PALERMO – Questi della prima metà di giugno avrebbero dovuto essere giorni di fermento, preparativi, attesa e speranza. Quest’anno, invece, tra i rilievi e le valli delle Basse Madonie le mietitrebbie resteranno ferme, qui il silenzio prenderà il posto del fragore laborioso dei macchinari. E la speranza, magari, di un buon prezzo è già svanita.
Cacciata via dalla certezza di un raccolto pari a zero. I campi di questa zona sono stati tra i più colpiti dalla siccità. Centinaia e centinaia di ettari, a perdita d’occhio, quasi totalmente brulli. Anche quelli dedicati ai foraggi e i pascoli naturali, un durissimo colpo anche per la zootecnia.
“Dalle zone di Alimena e Bompietro e in genere dalle Madonie – dichiara Camillo Pugliesi, presidente della Cia Sicilia Occidentale – provengono alcuni tra i migliori grani duri siciliani, anche biologici, ma la quasi totale assenza di pioggia ha avuto la meglio.

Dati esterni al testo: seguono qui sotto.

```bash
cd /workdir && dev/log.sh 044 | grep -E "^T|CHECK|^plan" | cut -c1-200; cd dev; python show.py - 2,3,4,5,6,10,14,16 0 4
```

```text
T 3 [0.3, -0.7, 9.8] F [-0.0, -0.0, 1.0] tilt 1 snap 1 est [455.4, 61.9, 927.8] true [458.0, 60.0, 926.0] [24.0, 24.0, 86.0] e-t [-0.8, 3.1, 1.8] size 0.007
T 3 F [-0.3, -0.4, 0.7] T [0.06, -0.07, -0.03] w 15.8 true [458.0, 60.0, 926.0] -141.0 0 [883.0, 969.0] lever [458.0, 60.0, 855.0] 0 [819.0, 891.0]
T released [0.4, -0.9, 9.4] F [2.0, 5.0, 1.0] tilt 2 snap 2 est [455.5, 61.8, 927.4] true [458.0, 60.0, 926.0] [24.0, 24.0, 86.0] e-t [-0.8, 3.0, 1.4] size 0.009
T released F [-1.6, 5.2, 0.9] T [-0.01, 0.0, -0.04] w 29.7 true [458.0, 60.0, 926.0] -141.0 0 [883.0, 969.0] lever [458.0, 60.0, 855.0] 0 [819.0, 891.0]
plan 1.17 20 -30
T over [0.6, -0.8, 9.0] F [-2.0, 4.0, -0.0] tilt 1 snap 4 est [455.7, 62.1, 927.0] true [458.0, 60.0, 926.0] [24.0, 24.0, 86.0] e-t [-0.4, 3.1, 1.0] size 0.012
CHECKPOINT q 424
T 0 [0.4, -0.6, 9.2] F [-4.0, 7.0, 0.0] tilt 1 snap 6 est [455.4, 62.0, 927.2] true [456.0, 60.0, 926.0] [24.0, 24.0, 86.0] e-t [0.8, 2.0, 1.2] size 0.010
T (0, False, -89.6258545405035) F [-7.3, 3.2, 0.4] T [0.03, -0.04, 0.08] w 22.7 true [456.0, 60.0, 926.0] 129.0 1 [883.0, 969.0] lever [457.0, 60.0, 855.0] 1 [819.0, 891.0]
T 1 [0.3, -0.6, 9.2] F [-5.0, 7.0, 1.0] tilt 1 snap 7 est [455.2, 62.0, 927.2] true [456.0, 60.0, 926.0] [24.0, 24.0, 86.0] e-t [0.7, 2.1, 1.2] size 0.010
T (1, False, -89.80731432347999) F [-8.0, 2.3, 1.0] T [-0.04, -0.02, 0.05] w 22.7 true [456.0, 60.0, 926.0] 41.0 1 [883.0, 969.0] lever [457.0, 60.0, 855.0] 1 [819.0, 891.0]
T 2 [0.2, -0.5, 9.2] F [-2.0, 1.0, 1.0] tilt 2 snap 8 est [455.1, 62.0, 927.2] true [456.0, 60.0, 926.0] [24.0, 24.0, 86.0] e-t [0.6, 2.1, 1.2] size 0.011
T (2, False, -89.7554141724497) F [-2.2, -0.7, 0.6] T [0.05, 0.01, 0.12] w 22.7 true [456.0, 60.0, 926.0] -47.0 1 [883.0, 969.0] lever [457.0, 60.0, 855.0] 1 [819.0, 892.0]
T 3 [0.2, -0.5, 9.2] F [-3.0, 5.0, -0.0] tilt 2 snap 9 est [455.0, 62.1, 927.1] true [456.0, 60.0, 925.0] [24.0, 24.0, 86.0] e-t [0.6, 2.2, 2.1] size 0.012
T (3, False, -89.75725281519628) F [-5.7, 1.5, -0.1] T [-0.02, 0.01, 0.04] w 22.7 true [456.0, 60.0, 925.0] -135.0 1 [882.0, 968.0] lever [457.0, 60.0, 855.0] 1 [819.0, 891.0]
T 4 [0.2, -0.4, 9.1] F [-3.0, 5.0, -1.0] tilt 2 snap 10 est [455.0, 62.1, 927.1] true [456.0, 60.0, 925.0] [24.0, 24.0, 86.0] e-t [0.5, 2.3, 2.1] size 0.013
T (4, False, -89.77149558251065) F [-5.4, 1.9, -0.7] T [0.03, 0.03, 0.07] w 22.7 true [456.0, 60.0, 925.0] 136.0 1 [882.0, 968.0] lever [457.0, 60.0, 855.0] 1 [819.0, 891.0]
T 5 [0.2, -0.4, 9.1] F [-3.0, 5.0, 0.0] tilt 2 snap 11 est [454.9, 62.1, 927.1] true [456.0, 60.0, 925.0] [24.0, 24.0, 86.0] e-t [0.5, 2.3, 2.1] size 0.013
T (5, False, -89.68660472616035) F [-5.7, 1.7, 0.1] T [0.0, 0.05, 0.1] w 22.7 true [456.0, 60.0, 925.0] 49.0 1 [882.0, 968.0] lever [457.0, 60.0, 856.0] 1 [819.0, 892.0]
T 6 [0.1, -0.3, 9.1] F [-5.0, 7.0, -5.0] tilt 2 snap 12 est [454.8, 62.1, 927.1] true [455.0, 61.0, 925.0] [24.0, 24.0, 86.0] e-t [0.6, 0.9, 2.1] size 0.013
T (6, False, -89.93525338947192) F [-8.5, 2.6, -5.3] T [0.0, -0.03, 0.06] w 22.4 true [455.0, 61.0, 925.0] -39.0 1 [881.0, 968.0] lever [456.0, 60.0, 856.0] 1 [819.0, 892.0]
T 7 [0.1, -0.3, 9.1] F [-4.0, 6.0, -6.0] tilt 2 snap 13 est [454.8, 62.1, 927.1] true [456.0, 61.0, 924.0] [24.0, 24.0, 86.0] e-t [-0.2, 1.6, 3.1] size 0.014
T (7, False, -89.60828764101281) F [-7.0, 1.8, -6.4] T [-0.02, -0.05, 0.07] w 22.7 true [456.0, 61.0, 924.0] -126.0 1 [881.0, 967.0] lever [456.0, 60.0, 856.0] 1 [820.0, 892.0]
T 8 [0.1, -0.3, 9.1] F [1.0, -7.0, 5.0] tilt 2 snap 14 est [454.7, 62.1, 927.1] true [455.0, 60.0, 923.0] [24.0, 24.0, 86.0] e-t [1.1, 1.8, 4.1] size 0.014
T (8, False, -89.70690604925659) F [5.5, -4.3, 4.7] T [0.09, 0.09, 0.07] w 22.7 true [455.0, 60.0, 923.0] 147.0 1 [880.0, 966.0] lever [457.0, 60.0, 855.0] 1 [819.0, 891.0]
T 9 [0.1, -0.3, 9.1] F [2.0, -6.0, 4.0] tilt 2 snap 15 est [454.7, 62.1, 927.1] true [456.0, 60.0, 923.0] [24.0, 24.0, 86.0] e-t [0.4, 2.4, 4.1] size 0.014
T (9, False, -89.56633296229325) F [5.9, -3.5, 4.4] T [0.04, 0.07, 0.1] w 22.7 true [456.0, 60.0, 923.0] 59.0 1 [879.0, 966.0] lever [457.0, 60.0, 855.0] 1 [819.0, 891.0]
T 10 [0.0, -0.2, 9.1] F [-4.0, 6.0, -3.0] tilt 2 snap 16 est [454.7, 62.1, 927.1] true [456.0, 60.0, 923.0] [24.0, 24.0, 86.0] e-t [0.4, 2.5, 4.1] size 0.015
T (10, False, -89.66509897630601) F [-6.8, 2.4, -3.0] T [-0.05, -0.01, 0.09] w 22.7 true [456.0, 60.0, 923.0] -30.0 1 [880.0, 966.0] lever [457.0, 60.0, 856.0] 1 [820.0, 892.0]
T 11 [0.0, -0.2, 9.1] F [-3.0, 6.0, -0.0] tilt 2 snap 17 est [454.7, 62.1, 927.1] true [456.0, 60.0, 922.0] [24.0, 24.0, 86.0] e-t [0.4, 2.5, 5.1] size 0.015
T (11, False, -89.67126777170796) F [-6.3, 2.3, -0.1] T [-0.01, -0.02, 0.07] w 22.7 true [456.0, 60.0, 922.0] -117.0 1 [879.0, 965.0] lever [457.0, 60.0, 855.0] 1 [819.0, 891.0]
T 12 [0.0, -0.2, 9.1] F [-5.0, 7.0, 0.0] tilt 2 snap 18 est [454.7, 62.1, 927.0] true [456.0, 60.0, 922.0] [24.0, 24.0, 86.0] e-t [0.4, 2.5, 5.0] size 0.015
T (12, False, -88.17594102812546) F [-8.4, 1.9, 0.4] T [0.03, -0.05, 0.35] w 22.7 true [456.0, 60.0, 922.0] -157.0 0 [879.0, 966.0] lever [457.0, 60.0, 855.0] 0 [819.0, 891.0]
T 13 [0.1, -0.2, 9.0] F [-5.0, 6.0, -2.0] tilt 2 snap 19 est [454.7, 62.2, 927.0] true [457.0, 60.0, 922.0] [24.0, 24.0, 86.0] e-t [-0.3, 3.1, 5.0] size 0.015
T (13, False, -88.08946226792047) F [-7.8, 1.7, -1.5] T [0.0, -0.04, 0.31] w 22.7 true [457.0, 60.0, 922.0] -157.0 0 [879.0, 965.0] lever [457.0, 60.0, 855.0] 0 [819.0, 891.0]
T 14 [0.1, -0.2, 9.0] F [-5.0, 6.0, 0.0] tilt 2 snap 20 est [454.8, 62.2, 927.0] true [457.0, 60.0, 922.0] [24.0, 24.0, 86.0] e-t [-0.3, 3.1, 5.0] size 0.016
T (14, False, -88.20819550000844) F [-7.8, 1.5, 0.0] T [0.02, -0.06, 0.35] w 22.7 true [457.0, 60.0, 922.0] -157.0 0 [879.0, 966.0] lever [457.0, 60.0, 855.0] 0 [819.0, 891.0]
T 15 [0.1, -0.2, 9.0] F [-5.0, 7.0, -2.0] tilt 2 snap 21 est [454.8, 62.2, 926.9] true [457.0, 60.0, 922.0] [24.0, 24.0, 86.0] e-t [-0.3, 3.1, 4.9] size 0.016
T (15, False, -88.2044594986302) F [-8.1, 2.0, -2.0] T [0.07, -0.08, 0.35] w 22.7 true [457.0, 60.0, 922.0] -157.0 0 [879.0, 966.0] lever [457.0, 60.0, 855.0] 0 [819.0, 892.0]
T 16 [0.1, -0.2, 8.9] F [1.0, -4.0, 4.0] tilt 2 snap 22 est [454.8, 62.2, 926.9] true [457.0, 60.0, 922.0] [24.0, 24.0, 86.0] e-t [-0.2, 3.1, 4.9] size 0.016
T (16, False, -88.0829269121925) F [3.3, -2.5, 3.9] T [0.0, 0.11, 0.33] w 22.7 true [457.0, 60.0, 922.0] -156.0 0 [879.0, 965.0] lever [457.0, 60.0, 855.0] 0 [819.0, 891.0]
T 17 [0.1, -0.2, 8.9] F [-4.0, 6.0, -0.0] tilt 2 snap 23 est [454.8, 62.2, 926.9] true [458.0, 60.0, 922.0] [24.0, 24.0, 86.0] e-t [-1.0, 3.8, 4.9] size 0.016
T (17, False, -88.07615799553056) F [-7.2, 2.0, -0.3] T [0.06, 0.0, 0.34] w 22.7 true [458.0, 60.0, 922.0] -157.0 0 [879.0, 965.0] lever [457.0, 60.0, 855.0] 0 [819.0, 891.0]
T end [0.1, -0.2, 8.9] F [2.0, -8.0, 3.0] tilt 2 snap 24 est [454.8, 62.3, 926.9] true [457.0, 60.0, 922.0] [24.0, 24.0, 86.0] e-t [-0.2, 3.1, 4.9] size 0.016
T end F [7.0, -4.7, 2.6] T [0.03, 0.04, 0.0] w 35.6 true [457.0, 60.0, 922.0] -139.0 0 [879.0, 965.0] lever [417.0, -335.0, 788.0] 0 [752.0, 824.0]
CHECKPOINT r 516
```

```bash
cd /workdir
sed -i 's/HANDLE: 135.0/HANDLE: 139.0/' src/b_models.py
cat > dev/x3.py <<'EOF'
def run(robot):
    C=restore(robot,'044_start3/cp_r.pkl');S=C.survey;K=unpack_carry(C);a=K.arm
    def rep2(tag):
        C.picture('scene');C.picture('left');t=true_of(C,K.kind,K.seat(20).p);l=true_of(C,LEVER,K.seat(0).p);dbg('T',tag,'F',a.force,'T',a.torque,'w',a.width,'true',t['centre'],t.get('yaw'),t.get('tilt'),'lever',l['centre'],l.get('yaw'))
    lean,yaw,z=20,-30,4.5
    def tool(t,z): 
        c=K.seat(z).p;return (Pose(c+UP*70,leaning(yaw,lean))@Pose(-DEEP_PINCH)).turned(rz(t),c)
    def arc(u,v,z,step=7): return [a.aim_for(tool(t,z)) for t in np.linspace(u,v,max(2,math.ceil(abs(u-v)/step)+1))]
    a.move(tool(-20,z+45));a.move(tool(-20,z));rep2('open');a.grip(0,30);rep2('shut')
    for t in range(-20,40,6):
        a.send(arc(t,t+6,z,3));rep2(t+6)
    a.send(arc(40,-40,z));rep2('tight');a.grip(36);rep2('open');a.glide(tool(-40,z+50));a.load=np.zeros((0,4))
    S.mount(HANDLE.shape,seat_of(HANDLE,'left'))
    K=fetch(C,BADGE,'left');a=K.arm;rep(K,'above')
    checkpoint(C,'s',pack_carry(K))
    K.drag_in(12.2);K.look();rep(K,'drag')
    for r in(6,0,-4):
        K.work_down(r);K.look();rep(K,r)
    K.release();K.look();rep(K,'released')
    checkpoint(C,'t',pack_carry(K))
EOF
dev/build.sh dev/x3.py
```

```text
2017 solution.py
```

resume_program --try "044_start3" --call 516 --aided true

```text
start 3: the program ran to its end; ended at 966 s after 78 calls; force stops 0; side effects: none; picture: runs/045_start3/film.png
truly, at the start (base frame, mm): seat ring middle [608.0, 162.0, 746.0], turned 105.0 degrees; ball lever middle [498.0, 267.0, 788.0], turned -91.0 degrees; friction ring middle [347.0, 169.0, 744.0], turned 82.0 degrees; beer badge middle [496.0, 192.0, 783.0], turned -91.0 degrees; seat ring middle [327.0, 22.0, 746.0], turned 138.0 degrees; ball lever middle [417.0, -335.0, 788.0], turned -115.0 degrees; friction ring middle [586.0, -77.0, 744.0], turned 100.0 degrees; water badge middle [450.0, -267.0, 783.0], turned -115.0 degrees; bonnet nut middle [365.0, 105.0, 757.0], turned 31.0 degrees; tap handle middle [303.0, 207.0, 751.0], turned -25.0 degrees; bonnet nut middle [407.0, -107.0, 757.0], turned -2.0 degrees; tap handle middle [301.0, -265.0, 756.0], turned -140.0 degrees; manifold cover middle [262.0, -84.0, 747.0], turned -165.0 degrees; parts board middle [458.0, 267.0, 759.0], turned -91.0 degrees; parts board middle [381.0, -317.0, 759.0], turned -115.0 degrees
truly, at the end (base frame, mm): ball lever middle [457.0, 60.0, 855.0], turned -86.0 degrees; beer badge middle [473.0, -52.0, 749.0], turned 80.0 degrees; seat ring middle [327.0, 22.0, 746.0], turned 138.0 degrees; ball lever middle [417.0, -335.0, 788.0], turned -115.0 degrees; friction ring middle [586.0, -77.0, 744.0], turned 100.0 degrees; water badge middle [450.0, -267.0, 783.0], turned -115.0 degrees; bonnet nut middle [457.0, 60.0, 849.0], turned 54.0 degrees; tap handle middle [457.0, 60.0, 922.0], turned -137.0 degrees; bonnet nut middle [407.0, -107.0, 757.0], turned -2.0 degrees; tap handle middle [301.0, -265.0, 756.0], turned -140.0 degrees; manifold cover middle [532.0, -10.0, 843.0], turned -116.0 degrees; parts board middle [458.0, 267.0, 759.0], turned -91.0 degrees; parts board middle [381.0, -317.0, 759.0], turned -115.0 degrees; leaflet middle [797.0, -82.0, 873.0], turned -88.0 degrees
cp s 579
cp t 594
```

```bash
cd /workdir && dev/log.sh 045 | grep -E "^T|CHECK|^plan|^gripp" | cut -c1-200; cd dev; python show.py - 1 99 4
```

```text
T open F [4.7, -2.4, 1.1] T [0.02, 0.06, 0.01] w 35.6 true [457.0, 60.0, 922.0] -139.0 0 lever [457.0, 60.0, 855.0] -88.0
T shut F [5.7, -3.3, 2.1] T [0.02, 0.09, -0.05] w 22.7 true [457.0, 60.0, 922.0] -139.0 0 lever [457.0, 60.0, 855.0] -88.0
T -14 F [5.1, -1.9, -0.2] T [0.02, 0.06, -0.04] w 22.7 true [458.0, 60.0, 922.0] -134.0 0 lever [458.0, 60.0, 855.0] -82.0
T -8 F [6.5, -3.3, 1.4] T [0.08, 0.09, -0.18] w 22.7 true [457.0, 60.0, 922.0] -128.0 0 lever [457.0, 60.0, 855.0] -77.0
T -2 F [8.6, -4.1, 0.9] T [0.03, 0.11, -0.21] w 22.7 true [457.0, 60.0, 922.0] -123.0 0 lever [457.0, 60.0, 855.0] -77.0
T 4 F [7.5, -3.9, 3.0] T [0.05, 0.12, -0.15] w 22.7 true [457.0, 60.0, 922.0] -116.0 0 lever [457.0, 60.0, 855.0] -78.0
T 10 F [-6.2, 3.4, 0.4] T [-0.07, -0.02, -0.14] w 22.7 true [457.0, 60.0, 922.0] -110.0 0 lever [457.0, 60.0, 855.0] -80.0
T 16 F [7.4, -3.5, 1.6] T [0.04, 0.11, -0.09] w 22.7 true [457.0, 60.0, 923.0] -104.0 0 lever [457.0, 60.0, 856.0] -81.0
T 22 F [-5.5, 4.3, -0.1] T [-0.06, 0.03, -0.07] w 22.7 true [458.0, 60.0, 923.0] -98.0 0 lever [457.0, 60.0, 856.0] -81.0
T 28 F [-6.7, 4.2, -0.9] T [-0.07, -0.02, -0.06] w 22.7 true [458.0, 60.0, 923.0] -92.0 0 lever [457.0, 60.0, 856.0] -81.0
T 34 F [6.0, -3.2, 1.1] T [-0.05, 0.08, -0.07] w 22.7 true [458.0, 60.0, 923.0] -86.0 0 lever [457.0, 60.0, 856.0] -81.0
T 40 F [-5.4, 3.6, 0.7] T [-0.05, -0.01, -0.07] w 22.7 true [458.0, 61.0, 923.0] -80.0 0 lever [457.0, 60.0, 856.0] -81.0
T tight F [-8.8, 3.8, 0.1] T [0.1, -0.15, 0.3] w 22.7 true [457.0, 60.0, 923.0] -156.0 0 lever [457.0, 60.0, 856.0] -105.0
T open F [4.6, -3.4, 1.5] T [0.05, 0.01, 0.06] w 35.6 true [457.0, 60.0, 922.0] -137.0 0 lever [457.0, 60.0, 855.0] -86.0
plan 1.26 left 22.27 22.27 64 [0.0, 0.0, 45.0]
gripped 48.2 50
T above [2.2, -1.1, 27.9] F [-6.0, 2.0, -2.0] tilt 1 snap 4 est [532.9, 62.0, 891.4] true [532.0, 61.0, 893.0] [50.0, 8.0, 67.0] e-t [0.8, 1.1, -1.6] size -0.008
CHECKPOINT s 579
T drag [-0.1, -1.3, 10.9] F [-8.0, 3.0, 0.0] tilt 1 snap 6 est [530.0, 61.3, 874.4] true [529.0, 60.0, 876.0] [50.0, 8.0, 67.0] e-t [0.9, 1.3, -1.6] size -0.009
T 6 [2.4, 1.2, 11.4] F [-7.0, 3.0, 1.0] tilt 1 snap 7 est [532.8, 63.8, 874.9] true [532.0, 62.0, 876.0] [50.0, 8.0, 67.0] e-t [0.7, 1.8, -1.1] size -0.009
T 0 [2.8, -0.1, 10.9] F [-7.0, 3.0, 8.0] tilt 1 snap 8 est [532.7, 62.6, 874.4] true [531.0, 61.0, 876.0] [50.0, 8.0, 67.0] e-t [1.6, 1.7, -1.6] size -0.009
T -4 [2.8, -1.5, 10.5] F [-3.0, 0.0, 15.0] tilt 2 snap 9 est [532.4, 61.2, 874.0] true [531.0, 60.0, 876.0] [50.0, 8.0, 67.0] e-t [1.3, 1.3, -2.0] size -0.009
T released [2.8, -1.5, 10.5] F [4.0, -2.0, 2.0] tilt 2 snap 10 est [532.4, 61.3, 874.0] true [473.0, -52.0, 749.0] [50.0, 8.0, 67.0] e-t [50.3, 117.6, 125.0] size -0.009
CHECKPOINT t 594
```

Quest’anno non c’è raccolto, neanche di foraggi, a fronte invece di tutte le spese affrontate dai produttori. Spese tra l’altro lievitate parecchio rispetto agli altri anni. Nessuno può permettersi di non incassare un euro dopo averne spesi a migliaia, serve un intervento di sostegno immediato. C’è il serio rischio di chiusura di tante aziende e di perdita di un ricchissimo patrimonio cerealicolo e zootecnico”.
“Ho 82 – racconta Antonio Li Puma, produttore cerealicolo e allevatore – ho fatto sempre l’agricoltore ed è la prima volta che mi trovo davanti a una situazione del genere, una siccità mai vista. Non soffrono solo le piante, ma anche gli animali… neanche i cinghiali selvatici trovano cibo. Abbiamo affrontato tutte le spese, ma non raccoglieremo nulla, non ci sarà un chicco di grano. È la morte dell’agricoltore”.
“Mai vista un’annata così pessima – gli fa eco un altro produttore e allevatore, Giovanni Folisi – per seminare i miei campi a grano e foraggio ho speso in tutto 30 mila euro e non incasserò nulla. Anzi devo adesso comprare il fieno per gli animali, il cui prezzo è triplicato: per una rotoballa se prima si spendevano 25 euro ora ce ne vogliono 80-100. A parte i prezzi, è comunque una situazione insostenibile, perché non abbiamo acqua da dare al nostro bestiame. Avevo una sessantina di capi, ho dovuto venderne una trentina. Non so se cercare di resistere ancora o chiudere”.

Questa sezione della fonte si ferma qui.